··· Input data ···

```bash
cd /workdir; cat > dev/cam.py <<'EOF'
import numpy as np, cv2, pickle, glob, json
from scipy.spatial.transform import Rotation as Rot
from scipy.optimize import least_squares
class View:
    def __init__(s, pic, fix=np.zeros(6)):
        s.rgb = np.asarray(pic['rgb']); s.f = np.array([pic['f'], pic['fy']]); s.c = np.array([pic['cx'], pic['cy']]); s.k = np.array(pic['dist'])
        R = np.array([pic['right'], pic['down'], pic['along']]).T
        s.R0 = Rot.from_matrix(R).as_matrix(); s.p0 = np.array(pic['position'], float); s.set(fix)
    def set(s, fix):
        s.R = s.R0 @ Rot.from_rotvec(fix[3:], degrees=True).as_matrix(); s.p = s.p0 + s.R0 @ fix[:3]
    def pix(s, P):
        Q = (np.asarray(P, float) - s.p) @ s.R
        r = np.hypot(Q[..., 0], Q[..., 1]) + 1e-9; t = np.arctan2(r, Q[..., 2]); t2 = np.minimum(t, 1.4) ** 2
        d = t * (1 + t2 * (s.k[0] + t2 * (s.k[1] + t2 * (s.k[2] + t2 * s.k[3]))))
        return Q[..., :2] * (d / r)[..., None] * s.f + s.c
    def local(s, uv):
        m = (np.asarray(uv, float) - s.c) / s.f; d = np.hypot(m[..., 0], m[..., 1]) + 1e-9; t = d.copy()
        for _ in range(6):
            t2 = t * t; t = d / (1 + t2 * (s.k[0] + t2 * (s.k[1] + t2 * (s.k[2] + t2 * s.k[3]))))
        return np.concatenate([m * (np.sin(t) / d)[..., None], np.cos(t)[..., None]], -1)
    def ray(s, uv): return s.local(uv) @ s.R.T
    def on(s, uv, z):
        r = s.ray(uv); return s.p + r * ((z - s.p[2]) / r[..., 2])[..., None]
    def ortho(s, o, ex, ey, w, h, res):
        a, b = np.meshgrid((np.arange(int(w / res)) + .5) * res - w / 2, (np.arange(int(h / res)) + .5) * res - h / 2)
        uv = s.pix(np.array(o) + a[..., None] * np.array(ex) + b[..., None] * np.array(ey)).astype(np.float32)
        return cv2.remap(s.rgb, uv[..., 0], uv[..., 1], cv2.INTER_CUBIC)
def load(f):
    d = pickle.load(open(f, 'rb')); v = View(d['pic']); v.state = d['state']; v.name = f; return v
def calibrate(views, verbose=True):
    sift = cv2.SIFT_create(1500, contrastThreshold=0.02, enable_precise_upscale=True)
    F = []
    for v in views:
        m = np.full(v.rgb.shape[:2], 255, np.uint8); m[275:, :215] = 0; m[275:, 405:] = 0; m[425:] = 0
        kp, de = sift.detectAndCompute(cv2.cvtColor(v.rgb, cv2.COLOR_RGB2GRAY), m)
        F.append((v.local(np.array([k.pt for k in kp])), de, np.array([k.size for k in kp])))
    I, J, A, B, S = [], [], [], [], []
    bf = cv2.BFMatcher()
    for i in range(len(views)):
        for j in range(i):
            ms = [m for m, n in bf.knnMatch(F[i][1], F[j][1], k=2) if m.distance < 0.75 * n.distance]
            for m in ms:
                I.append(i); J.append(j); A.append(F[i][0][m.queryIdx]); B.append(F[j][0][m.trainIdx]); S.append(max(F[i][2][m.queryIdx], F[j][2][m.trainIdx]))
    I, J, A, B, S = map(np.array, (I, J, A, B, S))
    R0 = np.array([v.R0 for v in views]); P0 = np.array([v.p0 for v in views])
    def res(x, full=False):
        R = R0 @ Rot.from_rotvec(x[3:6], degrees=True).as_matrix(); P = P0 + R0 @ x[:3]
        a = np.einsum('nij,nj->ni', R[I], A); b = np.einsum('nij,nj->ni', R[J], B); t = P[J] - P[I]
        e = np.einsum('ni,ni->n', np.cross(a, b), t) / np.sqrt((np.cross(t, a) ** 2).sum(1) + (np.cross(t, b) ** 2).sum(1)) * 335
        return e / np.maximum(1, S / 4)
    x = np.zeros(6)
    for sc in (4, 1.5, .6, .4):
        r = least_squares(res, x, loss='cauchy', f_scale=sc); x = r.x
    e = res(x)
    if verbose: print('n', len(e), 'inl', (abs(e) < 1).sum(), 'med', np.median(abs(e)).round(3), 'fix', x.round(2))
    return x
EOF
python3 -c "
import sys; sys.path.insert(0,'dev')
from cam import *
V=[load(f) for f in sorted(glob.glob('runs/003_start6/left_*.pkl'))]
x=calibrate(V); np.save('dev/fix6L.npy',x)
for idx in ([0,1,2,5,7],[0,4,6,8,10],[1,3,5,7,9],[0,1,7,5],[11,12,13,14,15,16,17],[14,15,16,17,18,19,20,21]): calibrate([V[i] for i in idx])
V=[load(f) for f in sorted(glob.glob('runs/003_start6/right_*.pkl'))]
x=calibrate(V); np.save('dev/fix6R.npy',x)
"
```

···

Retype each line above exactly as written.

```bash
cd /workdir; cat > dev/cam.py <<'EOF'
import numpy as np, cv2, pickle, glob, json
from scipy.spatial.transform import Rotation as Rot
from scipy.optimize import least_squares
class View:
    def __init__(s, pic, fix=np.zeros(6)):
        s.rgb = np.asarray(pic['rgb']); s.f = np.array([pic['f'], pic['fy']]); s.c = np.array([pic['cx'], pic['cy']]); s.k = np.array(pic['dist'])
        R = np.array([pic['right'], pic['down'], pic['along']]).T
        s.R0 = Rot.from_matrix(R).as_matrix(); s.p0 = np.array(pic['position'], float); s.set(fix)
    def set(s, fix):
        s.R = s.R0 @ Rot.from_rotvec(fix[3:], degrees=True).as_matrix(); s.p = s.p0 + s.R0 @ fix[:3]
    def pix(s, P):
        Q = (np.asarray(P, float) - s.p) @ s.R
        r = np.hypot(Q[..., 0], Q[..., 1]) + 1e-9; t = np.arctan2(r, Q[..., 2]); t2 = np.minimum(t, 1.4) ** 2
        d = t * (1 + t2 * (s.k[0] + t2 * (s.k[1] + t2 * (s.k[2] + t2 * s.k[3]))))
        return Q[..., :2] * (d / r)[..., None] * s.f + s.c
    def local(s, uv):
        m = (np.asarray(uv, float) - s.c) / s.f; d = np.hypot(m[..., 0], m[..., 1]) + 1e-9; t = d.copy()
        for _ in range(6):
            t2 = t * t; t = d / (1 + t2 * (s.k[0] + t2 * (s.k[1] + t2 * (s.k[2] + t2 * s.k[3]))))
        return np.concatenate([m * (np.sin(t) / d)[..., None], np.cos(t)[..., None]], -1)
    def ray(s, uv): return s.local(uv) @ s.R.T
    def on(s, uv, z):
        r = s.ray(uv); return s.p + r * ((z - s.p[2]) / r[..., 2])[..., None]
    def ortho(s, o, ex, ey, w, h, res):
        a, b = np.meshgrid((np.arange(int(w / res)) + .5) * res - w / 2, (np.arange(int(h / res)) + .5) * res - h / 2)
        uv = s.pix(np.array(o) + a[..., None] * np.array(ex) + b[..., None] * np.array(ey)).astype(np.float32)
        return cv2.remap(s.rgb, uv[..., 0], uv[..., 1], cv2.INTER_CUBIC)
def load(f):
    d = pickle.load(open(f, 'rb')); v = View(d['pic']); v.state = d['state']; v.name = f; return v
def calibrate(views, verbose=True):
    sift = cv2.SIFT_create(1500, contrastThreshold=0.02, enable_precise_upscale=True)
    F = []
    for v in views:
        m = np.full(v.rgb.shape[:2], 255, np.uint8); m[275:, :215] = 0; m[275:, 405:] = 0; m[425:] = 0
        kp, de = sift.detectAndCompute(cv2.cvtColor(v.rgb, cv2.COLOR_RGB2GRAY), m)
        F.append((v.local(np.array([k.pt for k in kp])), de, np.array([k.size for k in kp])))
    I, J, A, B, S = [], [], [], [], []
    bf = cv2.BFMatcher()
    for i in range(len(views)):
        for j in range(i):
            ms = [m for m, n in bf.knnMatch(F[i][1], F[j][1], k=2) if m.distance < 0.75 * n.distance]
            for m in ms:
                I.append(i); J.append(j); A.append(F[i][0][m.queryIdx]); B.append(F[j][0][m.trainIdx]); S.append(max(F[i][2][m.queryIdx], F[j][2][m.trainIdx]))
    I, J, A, B, S = map(np.array, (I, J, A, B, S))
    R0 = np.array([v.R0 for v in views]); P0 = np.array([v.p0 for v in views])
    def res(x, full=False):
        R = R0 @ Rot.from_rotvec(x[3:6], degrees=True).as_matrix(); P = P0 + R0 @ x[:3]
        a = np.einsum('nij,nj->ni', R[I], A); b = np.einsum('nij,nj->ni', R[J], B); t = P[J] - P[I]
        e = np.einsum('ni,ni->n', np.cross(a, b), t) / np.sqrt((np.cross(t, a) ** 2).sum(1) + (np.cross(t, b) ** 2).sum(1)) * 335
        return e / np.maximum(1, S / 4)
    x = np.zeros(6)
    for sc in (4, 1.5, .6, .4):
        r = least_squares(res, x, loss='cauchy', f_scale=sc); x = r.x
    e = res(x)
    if verbose: print('n', len(e), 'inl', (abs(e) < 1).sum(), 'med', np.median(abs(e)).round(3), 'fix', x.round(2))
    return x
EOF
python3 -c "
import sys; sys.path.insert(0,'dev')
from cam import *
V=[load(f) for f in sorted(glob.glob('runs/003_start6/left_*.pkl'))]
x=calibrate(V); np.save('dev/fix6L.npy',x)
for idx in ([0,1,2,5,7],[0,4,6,8,10],[1,3,5,7,9],[0,1,7,5],[11,12,13,14,15,16,17],[14,15,16,17,18,19,20,21]): calibrate([V[i] for i in idx])
V=[load(f) for f in sorted(glob.glob('runs/003_start6/right_*.pkl'))]
x=calibrate(V); np.save('dev/fix6R.npy',x)
"
```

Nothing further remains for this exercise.